La via, desde la estación de Villar del Saz.

Mi abuelo no era un hombre de armas tomar, aunque llevase escopetilla de caza menor cuando hacía sus recorridos nocturnos por la via del ferrocarril que llevaba a Cuenca.

Llamaban a ese menester, es decir:  el de recorrer las vías de noche para despejarlas de obstáculos o avisar de viva voz a “la brigada” de limpieza o de reparaciones necesarias, lo llamaban, digo,  “guardavía”, aunque otros dicen que era “guardanoche”. Esto suena más poético, pero es menos exacto, porque las noches nunca han sido capaces de ser guardadas.

El Tío Matalobos y señora, en su ancianidad
El Tío Matalobos y señora, en su ancianidad

A pesar de su apodo de “Tío Matalobos”, me parece que el abuelo no era ningún valiente. No más allá del valor que se necesita para alimentar a siete hijos, ejercer oficios diversos como el susodicho y el de capador de cochinos. Para andar por los pueblos con una borriquilla y para sufrir prisión injustamente. En suma: para arreglárselas y sobrevivir a los pesares de la vida de la ante guerra, la guerra y la posguerra de aquella España que ya no volverá a ser tan pobre, esperamos.  La España antigua, vaya.

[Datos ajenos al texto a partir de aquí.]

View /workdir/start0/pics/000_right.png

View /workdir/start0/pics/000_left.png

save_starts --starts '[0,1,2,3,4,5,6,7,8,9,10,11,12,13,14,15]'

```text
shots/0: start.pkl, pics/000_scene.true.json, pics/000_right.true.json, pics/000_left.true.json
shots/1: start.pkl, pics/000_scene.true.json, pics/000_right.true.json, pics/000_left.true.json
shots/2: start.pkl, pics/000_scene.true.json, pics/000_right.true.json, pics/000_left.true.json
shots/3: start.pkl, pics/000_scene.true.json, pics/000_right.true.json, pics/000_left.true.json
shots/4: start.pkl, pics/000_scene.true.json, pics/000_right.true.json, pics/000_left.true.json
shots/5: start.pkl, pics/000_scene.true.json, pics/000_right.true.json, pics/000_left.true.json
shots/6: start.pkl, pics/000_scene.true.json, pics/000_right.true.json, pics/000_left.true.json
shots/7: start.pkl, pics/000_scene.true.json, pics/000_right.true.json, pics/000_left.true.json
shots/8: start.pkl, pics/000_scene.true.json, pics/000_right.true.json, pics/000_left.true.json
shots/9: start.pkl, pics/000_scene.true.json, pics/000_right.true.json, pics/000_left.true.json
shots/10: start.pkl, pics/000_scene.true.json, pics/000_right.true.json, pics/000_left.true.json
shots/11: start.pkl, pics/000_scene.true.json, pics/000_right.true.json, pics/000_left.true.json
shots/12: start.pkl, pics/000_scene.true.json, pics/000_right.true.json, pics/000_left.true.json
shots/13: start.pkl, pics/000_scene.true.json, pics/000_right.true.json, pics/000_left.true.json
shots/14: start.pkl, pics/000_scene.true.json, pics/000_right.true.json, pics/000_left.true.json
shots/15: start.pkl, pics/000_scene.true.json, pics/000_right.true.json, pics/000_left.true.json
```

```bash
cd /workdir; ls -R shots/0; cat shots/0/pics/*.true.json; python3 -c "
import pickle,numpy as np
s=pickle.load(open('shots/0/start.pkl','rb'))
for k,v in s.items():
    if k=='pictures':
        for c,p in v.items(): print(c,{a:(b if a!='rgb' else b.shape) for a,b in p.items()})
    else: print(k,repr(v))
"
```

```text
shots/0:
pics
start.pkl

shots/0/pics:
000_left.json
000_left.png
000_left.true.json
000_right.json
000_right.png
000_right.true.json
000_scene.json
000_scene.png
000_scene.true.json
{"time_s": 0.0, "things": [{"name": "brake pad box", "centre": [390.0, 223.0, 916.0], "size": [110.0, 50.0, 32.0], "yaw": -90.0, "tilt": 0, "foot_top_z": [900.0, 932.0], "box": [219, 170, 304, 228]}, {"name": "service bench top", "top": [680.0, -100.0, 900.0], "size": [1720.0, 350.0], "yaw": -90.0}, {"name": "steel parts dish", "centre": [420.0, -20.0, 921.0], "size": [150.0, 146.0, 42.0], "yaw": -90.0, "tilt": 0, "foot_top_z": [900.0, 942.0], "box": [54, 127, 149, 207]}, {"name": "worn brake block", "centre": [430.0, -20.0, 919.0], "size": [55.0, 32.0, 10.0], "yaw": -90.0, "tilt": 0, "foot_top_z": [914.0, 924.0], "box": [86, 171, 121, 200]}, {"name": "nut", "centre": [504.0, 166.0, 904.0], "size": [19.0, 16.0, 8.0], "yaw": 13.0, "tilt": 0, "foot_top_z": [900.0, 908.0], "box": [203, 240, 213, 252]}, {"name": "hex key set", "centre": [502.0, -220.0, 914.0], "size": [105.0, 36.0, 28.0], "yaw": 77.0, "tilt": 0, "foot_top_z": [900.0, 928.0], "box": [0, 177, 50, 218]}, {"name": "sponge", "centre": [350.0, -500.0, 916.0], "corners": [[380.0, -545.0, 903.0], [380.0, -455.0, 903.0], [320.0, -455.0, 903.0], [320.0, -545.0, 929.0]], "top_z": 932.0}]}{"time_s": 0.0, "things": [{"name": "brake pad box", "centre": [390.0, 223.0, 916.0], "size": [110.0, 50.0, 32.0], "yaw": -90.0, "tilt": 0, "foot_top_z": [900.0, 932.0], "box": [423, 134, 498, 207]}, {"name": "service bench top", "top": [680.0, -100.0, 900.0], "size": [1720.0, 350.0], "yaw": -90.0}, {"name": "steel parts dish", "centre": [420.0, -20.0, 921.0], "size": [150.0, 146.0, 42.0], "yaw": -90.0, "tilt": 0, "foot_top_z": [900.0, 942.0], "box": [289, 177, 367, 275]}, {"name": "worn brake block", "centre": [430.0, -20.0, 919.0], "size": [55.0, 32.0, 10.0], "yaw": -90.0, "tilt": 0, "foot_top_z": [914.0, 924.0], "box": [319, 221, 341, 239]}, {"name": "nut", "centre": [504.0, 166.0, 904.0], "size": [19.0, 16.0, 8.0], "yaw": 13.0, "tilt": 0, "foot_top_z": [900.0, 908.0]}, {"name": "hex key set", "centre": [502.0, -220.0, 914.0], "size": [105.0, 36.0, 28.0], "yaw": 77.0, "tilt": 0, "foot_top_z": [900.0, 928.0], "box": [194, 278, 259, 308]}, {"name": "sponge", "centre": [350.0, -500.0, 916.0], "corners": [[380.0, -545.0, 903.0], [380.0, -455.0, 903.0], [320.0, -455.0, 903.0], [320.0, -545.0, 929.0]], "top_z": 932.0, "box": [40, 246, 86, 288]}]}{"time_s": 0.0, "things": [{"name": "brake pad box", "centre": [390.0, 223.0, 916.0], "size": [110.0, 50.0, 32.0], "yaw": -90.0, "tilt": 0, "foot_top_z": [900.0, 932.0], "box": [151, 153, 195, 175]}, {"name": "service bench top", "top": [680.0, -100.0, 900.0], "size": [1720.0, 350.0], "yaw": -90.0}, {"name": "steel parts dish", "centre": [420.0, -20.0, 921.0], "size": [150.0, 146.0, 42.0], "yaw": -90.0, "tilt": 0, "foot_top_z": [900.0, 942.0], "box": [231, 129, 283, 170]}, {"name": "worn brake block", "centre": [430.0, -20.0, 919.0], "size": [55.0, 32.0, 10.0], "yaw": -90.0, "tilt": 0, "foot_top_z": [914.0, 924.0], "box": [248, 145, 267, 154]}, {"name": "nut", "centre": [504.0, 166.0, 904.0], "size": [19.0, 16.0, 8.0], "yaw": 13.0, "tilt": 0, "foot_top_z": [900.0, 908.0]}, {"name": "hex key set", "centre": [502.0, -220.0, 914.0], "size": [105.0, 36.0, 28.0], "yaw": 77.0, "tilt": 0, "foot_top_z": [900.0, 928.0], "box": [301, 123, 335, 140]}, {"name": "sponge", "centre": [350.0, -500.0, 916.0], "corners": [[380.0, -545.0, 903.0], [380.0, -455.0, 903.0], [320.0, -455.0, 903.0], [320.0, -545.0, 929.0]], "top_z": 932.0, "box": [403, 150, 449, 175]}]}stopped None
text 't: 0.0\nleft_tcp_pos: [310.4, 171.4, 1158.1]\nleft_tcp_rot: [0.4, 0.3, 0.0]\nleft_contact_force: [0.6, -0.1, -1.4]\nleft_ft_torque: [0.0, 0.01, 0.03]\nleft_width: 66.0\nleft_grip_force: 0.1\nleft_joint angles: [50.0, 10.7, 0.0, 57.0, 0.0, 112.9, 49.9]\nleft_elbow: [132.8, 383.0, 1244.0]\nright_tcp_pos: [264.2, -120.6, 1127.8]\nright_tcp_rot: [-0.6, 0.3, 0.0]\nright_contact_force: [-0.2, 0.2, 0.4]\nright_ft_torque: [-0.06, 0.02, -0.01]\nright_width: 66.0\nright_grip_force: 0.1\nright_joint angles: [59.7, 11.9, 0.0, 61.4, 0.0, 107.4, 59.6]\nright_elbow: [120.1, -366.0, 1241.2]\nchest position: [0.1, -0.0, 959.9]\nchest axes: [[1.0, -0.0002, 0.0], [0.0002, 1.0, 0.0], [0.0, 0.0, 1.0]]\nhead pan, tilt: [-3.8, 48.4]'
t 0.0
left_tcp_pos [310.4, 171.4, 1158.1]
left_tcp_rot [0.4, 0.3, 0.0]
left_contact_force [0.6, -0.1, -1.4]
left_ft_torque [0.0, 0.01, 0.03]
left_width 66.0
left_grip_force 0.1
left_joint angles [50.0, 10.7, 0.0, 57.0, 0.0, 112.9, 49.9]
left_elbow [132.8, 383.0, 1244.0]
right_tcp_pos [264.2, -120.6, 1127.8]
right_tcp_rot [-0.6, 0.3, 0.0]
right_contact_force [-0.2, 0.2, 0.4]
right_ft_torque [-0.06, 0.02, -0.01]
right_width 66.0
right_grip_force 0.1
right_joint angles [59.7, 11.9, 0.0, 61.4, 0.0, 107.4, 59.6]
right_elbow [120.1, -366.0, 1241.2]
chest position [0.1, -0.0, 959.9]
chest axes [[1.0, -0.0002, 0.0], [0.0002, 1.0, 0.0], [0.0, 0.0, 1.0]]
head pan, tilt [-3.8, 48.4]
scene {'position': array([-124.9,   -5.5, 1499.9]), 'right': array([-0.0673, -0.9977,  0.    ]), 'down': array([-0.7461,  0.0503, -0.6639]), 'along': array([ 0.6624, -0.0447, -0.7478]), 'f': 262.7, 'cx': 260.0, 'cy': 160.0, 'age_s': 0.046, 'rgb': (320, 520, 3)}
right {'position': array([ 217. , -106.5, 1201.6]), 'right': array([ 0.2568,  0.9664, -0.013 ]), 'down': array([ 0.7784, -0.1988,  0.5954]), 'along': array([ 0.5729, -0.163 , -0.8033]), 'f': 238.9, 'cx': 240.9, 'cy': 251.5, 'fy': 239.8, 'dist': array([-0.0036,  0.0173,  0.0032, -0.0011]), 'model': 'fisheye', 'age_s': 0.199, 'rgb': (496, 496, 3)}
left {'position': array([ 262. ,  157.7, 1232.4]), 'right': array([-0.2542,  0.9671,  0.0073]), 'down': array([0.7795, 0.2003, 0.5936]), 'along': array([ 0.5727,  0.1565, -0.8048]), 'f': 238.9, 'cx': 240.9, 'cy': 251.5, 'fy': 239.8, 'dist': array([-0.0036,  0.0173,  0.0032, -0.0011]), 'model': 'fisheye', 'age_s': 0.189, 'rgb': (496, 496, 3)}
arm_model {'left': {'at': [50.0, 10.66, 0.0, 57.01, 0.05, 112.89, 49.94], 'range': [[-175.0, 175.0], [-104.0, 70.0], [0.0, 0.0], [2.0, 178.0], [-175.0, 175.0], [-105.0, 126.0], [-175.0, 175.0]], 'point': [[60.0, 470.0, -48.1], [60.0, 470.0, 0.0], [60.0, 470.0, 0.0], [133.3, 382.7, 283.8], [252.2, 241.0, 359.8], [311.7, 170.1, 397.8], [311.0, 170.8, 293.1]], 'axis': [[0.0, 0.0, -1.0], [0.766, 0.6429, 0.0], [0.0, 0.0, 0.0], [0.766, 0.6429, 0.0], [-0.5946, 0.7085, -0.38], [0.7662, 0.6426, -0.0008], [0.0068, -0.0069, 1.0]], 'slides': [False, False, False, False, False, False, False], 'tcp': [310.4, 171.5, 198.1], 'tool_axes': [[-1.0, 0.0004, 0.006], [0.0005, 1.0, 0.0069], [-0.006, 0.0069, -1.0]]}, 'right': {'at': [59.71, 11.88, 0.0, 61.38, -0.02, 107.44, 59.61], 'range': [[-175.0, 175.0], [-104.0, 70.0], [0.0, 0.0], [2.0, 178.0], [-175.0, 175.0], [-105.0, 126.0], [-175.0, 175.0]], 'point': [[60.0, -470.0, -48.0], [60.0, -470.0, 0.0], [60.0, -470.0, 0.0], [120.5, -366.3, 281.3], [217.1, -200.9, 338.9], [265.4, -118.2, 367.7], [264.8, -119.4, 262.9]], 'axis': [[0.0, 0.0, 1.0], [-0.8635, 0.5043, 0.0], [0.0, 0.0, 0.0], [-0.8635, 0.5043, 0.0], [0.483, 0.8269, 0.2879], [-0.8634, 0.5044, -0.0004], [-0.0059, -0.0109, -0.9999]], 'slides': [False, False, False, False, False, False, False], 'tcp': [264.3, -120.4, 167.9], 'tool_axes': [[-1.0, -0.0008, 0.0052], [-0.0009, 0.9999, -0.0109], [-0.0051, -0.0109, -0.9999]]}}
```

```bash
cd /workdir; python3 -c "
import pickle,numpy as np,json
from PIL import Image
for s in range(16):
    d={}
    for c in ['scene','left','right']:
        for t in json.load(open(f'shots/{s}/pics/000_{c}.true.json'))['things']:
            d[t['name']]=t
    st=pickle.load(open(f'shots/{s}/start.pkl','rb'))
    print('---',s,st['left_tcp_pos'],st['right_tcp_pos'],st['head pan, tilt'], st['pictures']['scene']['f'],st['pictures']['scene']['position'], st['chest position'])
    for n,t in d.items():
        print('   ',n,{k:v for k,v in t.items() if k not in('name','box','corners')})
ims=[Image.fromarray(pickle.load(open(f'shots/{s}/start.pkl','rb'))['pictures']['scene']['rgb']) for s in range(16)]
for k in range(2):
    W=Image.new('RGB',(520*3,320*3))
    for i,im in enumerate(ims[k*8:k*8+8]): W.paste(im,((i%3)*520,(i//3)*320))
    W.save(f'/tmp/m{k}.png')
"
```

No sé cuando fue, pero me figuro que en los alrededores de la guerra, porque debían andar muy apretados por el hambre para enredarse en una descubierta nocturna a la caza de presas de caza mayor. Eran fiestas en algún pueblo mayor cercano, donde se anunciaba corrida, o novillada más bien, y mira por donde, los mayorales dejaron las reses a aselar en la tarde noche, o como dice una versión distinta, los animales habían escapado de… no sé dónde, porque me extraña que los sacaran a pasear si iban en transporte ferroviario, y me huele que ésa es la versión “escuchada” por mi madre, que es quien me relató por primera vez el caso.

¿Serían así?
¿Serían así?

La voz de que vacas o novillas andaban “sueltas” corrió hacia las orejas interesadas, y hete aquí que mi abuelo y el tío Polonio se conchabaron para ir a la busca y captura de alguna de ellas.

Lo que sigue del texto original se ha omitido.